I did have occasion to contact customer service when I apparently lost
service. They are very good at following up. The first service outage
simply required rebooting the cable modem. The second was an actual
cable outage. In this latter case, customer service called me back and
sent email to see if I had my service restored.
|
572.2 | | CFSCTC::SMITH | Tom Smith MRO1-3/D12 dtn 297-4751 | Mon Jan 27 1997 18:14 | 10 |
| That's very helpful. Thanks!
I'm curious about how you have that connected to your local LAN. Did I
understand correctly that you have all of your machines _and_ the cable
modem connected as peers on the same thinwire circuit?

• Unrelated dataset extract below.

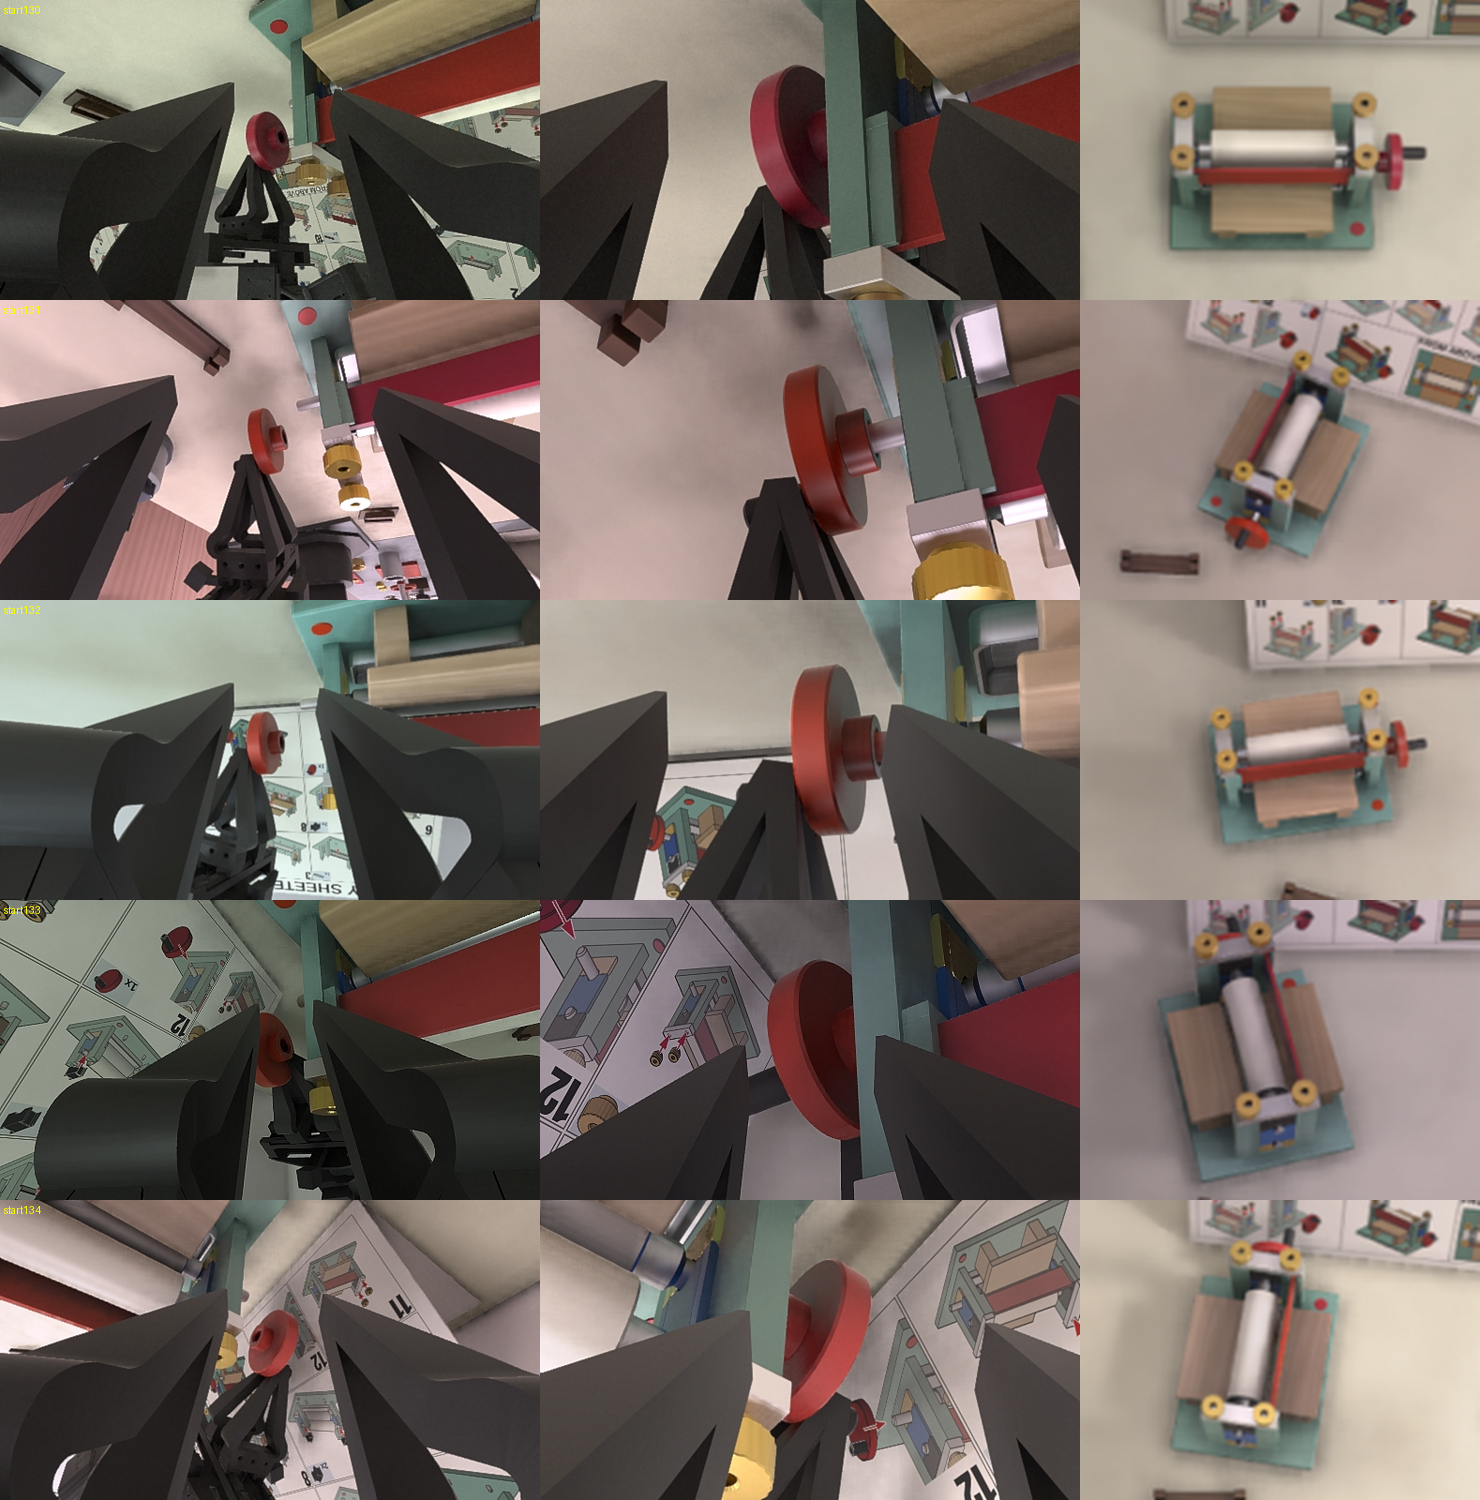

I did manage to find the dhcpcd package and it _looks_ like it shouldn't
be a problem on Linux.
-Tom
|
572.3 | More dhcp reponse | SMURF::GAF | Jerry Feldman, Unix Dev. Environment, DTN:381-2970 | Mon Jan 27 1997 20:28 | 19 |
| >I'm curious about how you have that connected to your local LAN. Did I
>understand correctly that you have all of your machines _and_ the
>cable modem connected as peers on the same thinwire circuit?
Yes. Currently I have 3 nodes on my network, my Windows 95 system, my
wife's system, and the Cable Modem. The Alpha Linux system will
occasionally sit on the lan. One of the security issues is that I
use print and file sharing so my wife and I can share the printer and
that I can download software for her.
Here is a response I received to my query on the BLU discussion list:
>Subject: Re: Does Linux support DHCP
>Date: Mon, 27 Jan 1997 12:47:57 -0500
>From: Adam Holt <[email protected]>
>yes, when Continental Cablevision first started its highway1.com cable
>modem rollout 4-6 months ago, there was some USENET talk about a
>successful and easy Linux implementation. Look in www.dejanews.com and
>you should find it.
|
572.4 | | CFSCTC::SMITH | Tom Smith MRO1-3/D12 dtn 297-4751 | Mon Jan 27 1997 20:36 | 2 |
| Great! Sounds easier than I thought. Thanks again, Jerry.
|
572.5 | cost per month? | SUBSYS::MSOUCY | MentalmETALMike | Wed Jun 04 1997 15:59 | 5 |
|
What's the cost of this from them? I heard it was like $50/month just
for the Highway1 connection.
|
572.6 | | HYDRA::SMITH | Tom Smith ZKO1-3/H42 +1 603 881-6329 | Fri Jun 06 1997 04:16 | 21 |
| RE: .-1
It's $60/month. If you also have cable TV service, it's $50/month (in
addition to your normal cable fees). Compared to $30-$50/month for a
second phone line and a 28.8K connection with busy signals, line noise,
and disconnects, that's not bad for a permanent 1500K line. A lot
cheaper and faster than ISDN. It's shared bandwidth, but it's unlikely
that 50 or more people in your neighborhood are also going to be using
that bandwidth at the same time.
I decided not to do it right away because they wouldn't even talk about
installing it unless it was on Windows 95. The rep I talked to said
that their field people only knew how to deal with that and they
weren't satisfied with just laying the wire and letting me do the OS
setup myself. I guess they didn't have enough technical support in
place to handle the customers who didn't RTFM.
That was a few months ago, though. Your mileage may vary.